Europeans are increasingly buying Chinese cars and equipment. China’s growing trade power has become a headache for Germany and the entire European Union.
BERLIN Did you think that mainly tilpe wool and easily manufactured products such as T-shirts or face masks are imported from China to Europe?
If you thought so, you were wrong. Now, the share of Chinese products, especially in the highly processed industrial goods, machines and cars used in the EU, is increasing.
At the same time, Germany’s traditional strong position as a producer of these is shaking. The share of German products in imports from other EU countries has decreased.
In the graphic below, you can see how, for example, the import of medicines, information technology and electrical equipment from Germany and China to the EU has changed.
The cornerstone of the German economy is the car industry, and China is a problem for it in at least two ways.
First of all, Chinese cheap electric cars are coming to Europe in ever greater numbers – and so to Finland. Chinese-owned Geely and MG have already taken third and fourth place in the list of the most popular electric car brands in Europe, says Handelsblatt economic newspaper.
At the top are the American Tesla and the German Volkswagen, in that order.
At the same time, the demand for German electric cars has declined. Their orders this year have only been 60 percent from last year’s level.
The Chinese also want electric cars
Second, German car factories are struggling in the Chinese market and losing their positions there as well. In addition to Volkkaris, the sales of Bemars and Mersues in China will also decrease.
For a long time, German car brands trusted that the demand for combustion engines in China would only continue to grow. For prosperous Chinese, German luxury cars were status symbols, while Chinese brands were considered technologically backward.
Now the wind has turned and the Chinese have also taken a liking to electric cars. It’s a big problem, especially for Volkswagen, whose combustion engine cars are sold in China almost every second one.
However, German companies have invested increasingly large amounts of money in China in recent years, as shown in the following graphic. So the stakes are high.
More on the subject: Europe strives to break free from its dependence on China – however, statistics show that imports have doubled on the contrary
Germany drew up a China strategy
The German government would like to reduce its dependence on China, as the Russian war of aggression showed the risks of colluding with authoritarian states.

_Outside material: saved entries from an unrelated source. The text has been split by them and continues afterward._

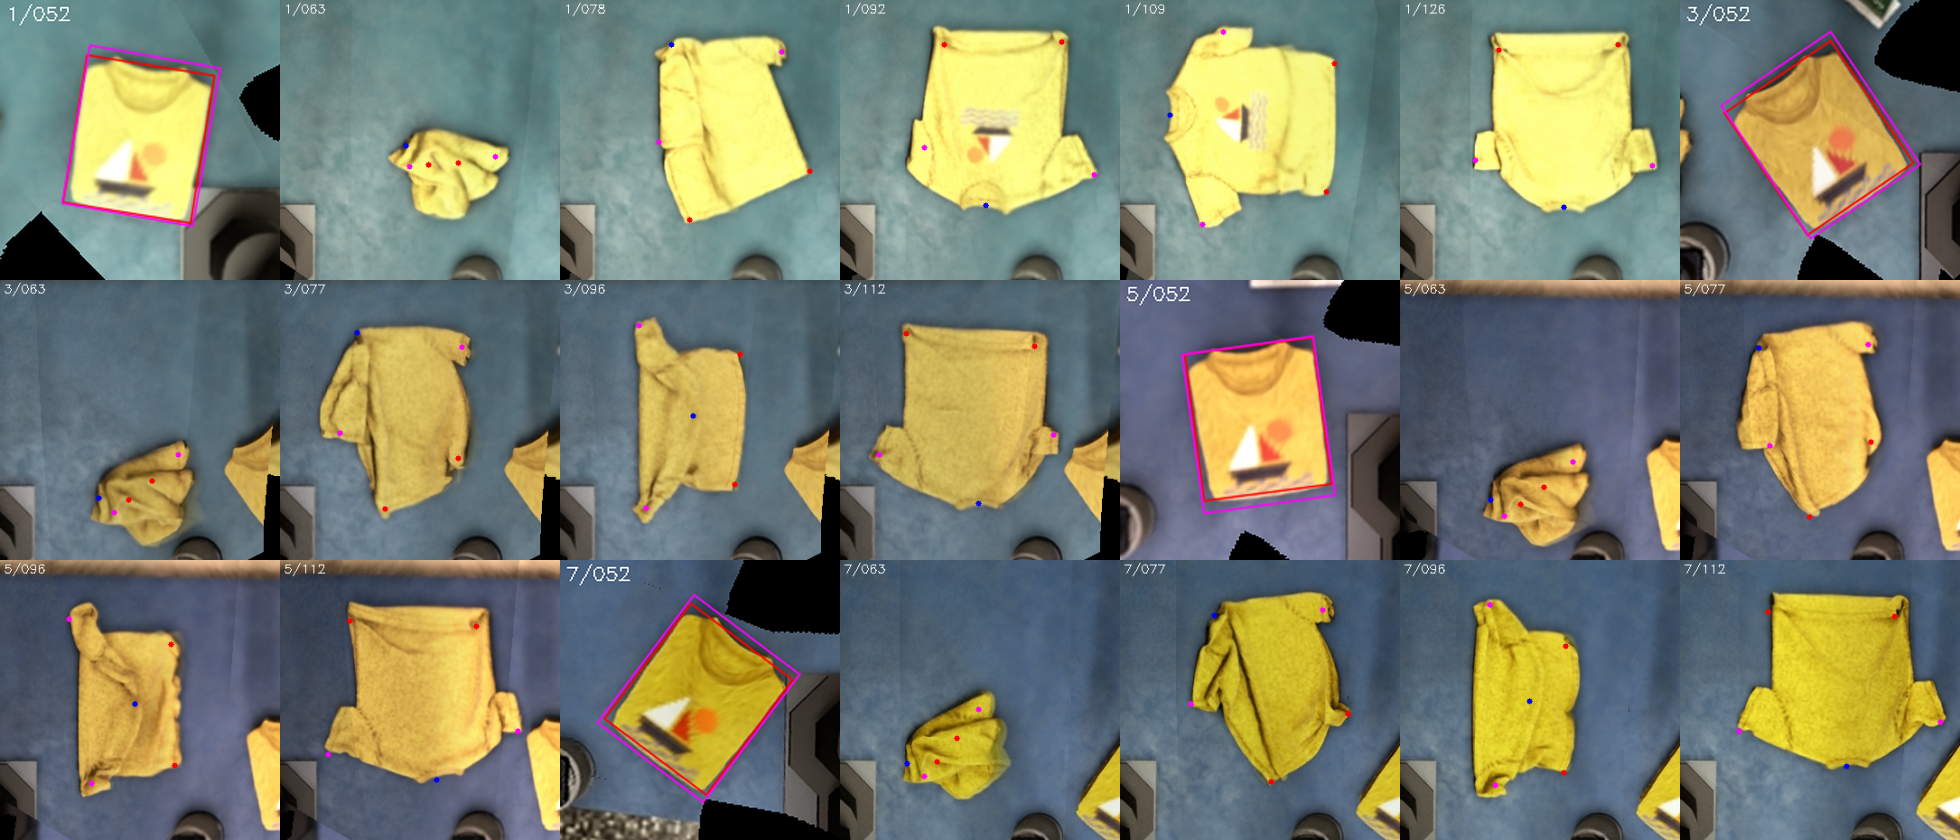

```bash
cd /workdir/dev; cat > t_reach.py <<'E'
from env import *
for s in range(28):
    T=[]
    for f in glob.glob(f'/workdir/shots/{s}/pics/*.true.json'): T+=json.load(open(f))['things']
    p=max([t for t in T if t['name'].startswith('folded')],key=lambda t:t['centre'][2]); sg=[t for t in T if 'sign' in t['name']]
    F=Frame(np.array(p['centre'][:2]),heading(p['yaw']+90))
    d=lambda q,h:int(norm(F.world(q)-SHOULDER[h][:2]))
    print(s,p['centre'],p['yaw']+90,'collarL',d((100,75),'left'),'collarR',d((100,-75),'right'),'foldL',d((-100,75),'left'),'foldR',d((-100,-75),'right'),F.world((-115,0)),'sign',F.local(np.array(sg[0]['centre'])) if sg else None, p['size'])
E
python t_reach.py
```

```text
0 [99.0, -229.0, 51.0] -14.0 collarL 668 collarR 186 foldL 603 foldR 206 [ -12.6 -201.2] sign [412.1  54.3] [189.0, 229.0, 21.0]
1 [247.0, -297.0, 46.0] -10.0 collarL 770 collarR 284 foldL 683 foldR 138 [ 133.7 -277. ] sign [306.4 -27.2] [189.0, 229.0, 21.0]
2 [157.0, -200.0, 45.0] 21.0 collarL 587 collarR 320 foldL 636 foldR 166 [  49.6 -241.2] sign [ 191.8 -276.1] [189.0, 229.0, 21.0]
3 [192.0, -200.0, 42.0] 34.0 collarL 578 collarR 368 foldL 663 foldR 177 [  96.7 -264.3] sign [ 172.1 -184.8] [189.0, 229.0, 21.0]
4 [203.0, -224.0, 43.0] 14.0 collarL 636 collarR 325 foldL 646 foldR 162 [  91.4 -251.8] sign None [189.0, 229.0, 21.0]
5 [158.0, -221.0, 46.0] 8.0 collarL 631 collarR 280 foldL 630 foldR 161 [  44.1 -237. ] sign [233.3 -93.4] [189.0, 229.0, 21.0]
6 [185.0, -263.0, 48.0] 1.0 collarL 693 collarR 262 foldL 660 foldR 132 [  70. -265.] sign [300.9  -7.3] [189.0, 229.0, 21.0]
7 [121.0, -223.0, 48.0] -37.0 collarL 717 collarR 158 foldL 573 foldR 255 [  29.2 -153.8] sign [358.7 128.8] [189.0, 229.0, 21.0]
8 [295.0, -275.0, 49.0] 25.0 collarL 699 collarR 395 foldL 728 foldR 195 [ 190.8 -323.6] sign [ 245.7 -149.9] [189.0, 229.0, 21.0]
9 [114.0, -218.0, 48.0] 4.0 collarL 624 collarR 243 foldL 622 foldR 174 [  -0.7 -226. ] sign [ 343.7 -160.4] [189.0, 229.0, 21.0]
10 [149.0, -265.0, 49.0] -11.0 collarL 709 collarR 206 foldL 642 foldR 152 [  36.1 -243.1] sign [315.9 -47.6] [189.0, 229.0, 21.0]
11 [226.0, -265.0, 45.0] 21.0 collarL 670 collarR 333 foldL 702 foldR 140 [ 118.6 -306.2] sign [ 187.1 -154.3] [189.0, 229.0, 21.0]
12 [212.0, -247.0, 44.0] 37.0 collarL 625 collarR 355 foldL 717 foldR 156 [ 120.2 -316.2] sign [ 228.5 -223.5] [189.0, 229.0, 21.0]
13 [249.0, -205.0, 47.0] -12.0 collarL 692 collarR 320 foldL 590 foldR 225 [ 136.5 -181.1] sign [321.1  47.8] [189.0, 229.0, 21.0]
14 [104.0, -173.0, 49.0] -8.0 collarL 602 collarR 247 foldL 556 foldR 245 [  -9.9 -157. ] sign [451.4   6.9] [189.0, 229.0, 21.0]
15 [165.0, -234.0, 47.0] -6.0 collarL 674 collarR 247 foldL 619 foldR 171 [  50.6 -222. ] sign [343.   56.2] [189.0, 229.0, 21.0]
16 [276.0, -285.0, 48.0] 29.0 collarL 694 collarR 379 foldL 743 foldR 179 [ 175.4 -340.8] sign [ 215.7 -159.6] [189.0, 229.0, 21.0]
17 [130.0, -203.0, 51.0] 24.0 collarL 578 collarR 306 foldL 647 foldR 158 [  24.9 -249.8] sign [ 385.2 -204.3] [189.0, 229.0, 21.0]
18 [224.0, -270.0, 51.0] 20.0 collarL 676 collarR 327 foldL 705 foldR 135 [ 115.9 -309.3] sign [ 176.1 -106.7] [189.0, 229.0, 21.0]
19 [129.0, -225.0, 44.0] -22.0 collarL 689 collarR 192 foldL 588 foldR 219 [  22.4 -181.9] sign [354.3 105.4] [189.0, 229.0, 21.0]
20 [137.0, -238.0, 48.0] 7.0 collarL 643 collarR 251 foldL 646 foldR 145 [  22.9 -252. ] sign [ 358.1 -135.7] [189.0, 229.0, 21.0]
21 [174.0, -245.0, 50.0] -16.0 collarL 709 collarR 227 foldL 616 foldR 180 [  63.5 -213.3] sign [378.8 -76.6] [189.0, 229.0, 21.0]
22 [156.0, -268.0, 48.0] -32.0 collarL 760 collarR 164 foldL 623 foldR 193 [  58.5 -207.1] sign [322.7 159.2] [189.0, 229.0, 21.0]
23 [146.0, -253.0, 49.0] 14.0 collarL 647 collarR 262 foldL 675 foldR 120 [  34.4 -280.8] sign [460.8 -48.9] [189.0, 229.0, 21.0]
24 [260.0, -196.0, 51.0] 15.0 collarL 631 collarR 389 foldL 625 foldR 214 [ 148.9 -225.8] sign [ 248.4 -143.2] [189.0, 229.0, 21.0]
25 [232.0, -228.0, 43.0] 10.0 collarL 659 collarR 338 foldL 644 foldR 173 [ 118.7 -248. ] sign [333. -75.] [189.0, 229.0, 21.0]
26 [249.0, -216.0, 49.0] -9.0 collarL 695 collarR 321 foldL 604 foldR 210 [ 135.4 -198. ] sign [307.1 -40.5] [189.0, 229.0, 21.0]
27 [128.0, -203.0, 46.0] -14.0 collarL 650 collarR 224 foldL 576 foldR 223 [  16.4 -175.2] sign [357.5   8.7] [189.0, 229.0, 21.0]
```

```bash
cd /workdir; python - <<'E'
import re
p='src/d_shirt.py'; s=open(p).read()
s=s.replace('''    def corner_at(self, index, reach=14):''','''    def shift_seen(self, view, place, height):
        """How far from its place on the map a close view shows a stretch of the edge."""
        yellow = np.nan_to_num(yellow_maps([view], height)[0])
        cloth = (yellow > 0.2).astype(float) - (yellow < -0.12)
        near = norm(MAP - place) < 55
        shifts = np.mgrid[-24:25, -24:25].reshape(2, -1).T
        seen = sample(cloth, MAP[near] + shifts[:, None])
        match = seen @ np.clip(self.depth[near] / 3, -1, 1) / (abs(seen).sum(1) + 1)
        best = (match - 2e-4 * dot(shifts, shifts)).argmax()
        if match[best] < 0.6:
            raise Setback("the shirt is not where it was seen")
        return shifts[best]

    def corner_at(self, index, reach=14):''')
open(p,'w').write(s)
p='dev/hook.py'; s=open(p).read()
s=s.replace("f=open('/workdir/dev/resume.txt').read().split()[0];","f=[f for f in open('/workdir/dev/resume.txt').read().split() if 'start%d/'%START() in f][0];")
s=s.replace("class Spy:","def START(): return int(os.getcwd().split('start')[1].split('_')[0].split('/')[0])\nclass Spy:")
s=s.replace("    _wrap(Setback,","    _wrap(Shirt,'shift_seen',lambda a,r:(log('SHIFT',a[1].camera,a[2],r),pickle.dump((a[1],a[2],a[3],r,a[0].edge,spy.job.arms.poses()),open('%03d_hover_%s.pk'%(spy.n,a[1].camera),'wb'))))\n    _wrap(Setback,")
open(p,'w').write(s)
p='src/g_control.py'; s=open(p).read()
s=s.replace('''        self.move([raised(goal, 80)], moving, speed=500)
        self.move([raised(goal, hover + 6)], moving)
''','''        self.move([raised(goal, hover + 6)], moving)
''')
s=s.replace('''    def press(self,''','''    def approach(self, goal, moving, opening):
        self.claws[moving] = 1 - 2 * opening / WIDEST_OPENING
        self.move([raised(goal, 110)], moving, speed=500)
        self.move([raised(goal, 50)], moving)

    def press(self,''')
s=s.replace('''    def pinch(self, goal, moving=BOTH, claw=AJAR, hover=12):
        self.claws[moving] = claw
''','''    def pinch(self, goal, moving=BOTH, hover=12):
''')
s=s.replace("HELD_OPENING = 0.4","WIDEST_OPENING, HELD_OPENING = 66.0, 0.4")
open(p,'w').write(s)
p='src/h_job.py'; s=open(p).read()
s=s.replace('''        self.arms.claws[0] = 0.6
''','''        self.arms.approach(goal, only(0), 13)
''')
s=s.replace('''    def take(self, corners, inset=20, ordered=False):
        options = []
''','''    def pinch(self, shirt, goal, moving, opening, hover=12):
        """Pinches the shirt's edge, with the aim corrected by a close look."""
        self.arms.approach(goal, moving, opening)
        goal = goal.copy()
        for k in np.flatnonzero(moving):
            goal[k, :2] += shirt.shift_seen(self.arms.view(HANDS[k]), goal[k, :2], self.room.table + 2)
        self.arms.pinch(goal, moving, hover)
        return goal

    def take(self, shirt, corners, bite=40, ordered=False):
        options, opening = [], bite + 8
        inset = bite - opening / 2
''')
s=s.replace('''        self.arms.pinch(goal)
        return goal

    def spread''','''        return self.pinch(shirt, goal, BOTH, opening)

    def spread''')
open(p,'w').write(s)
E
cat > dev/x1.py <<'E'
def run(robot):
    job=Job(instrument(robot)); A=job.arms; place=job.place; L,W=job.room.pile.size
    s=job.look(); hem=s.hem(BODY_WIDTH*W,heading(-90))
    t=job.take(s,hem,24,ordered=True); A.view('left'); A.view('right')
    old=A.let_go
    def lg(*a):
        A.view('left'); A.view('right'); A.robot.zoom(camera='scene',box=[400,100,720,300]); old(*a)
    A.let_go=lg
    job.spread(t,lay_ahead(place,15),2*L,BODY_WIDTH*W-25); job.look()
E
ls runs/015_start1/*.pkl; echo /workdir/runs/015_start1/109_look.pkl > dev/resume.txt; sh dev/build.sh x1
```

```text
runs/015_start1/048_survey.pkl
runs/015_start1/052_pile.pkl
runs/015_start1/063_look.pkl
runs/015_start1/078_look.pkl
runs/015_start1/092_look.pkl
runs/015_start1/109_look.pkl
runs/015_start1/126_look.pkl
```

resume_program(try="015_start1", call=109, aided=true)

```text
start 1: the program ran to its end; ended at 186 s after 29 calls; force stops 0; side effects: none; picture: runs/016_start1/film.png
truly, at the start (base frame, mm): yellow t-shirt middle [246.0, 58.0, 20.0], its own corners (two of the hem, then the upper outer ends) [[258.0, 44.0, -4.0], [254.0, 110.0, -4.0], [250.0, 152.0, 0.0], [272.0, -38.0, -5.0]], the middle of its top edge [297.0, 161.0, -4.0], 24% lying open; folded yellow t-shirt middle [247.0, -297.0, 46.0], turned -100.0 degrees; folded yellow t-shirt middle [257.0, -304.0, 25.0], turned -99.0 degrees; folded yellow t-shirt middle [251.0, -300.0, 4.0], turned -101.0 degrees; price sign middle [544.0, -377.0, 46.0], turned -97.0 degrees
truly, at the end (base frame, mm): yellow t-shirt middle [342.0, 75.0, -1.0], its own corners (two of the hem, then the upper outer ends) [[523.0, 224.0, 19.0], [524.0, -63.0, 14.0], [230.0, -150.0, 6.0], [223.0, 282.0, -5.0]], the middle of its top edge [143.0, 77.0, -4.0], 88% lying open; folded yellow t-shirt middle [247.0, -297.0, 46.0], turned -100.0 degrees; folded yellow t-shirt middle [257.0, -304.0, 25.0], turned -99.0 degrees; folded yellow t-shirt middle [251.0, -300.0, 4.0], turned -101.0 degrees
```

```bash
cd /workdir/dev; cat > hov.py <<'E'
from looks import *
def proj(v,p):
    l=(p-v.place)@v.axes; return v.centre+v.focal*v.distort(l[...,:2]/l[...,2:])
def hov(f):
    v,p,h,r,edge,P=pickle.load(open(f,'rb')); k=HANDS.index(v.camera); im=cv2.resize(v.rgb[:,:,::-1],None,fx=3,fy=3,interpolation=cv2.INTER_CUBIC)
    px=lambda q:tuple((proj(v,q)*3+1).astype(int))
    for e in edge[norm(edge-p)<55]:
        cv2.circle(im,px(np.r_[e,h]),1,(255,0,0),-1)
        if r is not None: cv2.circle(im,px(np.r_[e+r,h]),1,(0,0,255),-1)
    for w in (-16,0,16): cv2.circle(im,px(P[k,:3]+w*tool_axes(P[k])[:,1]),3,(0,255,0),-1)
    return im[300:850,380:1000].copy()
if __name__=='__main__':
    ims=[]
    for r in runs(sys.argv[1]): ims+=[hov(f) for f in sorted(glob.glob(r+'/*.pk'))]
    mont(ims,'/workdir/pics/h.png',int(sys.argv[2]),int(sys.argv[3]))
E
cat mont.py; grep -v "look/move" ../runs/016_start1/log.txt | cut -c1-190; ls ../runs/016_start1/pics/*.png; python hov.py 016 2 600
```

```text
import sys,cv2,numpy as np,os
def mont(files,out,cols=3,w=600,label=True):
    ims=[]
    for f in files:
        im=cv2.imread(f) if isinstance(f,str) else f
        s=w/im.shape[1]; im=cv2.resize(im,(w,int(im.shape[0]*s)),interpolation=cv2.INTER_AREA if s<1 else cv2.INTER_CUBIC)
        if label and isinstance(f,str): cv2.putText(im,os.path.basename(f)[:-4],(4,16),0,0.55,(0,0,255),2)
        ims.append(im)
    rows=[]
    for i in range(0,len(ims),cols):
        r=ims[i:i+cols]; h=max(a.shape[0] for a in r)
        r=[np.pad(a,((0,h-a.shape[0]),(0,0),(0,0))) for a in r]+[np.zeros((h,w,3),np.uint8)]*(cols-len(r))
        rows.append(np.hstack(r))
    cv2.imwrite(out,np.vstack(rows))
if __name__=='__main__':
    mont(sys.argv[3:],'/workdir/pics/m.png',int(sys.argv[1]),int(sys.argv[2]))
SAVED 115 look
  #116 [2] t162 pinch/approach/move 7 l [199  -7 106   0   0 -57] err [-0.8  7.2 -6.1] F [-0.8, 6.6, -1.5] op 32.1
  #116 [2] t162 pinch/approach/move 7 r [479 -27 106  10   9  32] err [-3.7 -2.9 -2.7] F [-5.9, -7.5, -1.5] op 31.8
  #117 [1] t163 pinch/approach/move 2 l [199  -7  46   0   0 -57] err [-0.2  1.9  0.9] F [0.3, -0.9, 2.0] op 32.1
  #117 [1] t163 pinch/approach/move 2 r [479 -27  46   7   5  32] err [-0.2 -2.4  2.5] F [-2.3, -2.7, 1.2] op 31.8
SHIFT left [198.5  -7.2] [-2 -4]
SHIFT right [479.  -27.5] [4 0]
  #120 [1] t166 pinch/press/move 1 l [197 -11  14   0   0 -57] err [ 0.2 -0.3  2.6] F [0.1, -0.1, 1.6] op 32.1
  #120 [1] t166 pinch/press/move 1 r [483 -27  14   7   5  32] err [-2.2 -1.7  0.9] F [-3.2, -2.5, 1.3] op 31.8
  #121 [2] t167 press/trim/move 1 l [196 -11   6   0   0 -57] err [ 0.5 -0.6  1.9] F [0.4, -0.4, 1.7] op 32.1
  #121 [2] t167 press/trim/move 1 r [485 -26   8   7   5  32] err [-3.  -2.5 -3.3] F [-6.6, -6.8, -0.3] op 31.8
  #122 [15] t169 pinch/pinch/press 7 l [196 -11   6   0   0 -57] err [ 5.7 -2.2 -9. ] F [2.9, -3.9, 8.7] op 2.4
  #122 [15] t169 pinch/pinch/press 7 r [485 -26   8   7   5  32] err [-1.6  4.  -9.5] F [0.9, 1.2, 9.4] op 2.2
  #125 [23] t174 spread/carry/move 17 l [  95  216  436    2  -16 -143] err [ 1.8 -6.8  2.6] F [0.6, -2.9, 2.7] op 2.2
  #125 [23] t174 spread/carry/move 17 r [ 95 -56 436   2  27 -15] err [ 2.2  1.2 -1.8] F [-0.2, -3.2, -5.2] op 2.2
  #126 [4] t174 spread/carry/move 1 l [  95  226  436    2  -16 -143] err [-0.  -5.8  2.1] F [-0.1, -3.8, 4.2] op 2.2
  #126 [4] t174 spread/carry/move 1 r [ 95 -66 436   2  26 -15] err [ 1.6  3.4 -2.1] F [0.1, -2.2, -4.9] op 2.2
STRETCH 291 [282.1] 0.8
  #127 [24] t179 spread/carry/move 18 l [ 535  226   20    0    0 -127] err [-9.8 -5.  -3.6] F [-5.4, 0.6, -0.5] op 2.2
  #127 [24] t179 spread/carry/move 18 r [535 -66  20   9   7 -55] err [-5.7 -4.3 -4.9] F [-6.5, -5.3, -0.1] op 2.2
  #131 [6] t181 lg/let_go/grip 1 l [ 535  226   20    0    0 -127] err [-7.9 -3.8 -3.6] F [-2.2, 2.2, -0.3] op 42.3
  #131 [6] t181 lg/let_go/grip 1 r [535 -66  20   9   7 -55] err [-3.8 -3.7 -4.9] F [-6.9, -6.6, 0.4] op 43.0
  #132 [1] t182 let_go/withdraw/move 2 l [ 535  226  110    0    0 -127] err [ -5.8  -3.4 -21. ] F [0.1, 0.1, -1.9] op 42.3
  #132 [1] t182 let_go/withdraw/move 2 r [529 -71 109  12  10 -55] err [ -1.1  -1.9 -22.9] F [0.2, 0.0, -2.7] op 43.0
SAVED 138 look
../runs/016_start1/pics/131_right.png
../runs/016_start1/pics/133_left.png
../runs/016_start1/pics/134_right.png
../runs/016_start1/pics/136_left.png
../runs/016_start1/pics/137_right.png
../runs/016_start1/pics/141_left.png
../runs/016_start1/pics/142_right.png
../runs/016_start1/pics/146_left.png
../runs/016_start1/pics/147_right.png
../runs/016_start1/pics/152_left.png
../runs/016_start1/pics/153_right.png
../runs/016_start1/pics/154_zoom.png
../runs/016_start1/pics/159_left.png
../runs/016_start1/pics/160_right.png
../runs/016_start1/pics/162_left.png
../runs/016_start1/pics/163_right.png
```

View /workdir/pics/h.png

China is clearly an even bigger trade partner for Germany than Russia was.
Chancellor By Olaf Scholz the government recently announced a special 64-page strategy to reduce dependence on China. How to implement it concretely is a more difficult matter.
In any case, the purpose is to try to identify the vulnerabilities of the economy, to make German companies aware of the risks of doing business in China, and to make it clear that the federal government will not bail out companies if they get into trouble.
A new phenomenon is that Chinese investors are increasingly turning their eyes to Germany. Hamburg’s port terminal is already a quarter owned by the Chinese.
The German Ministry of Economy is currently investigating several Chinese purchase offers from German companies. Just a couple of weeks ago, the ministry blocked one sale in which a German Kleo satellite company would have been taken over by the Chinese.
Read in this story how Europe’s attitude towards China has changed in a few years.
Trade between the EU and China has already swelled to 900 billion euros after the pandemic:
The EU came to support
The EU Commission recently announced that it is starting to investigate the pricing of Chinese car dealers.
In Brussels, it is suspected that the Chinese are artificially depressing the prices of their cars with state subsidies. It would weaken the competitiveness of not only German but also French, Italian and Spanish car factories.
China was angered by the EU’s settlement intentions. In its opinion, it is a “clear-cut protectionist measure”, i.e. an attempt to protect European car production from competition.
Now there is a fear in Europe that China will reciprocally impose tariffs or other additional charges on European car brands.
EU Trade Commissioner Valdis Dombrovskis will travel to China on the weekend for a four-day visit. The goal is to mediate and stabilize the business relationship. If Dombrovskis does not succeed in detente, diplomatic relations may become even more complicated.
This graphic shows how EU countries import many times more machinery and equipment from China than, for example, ten years ago.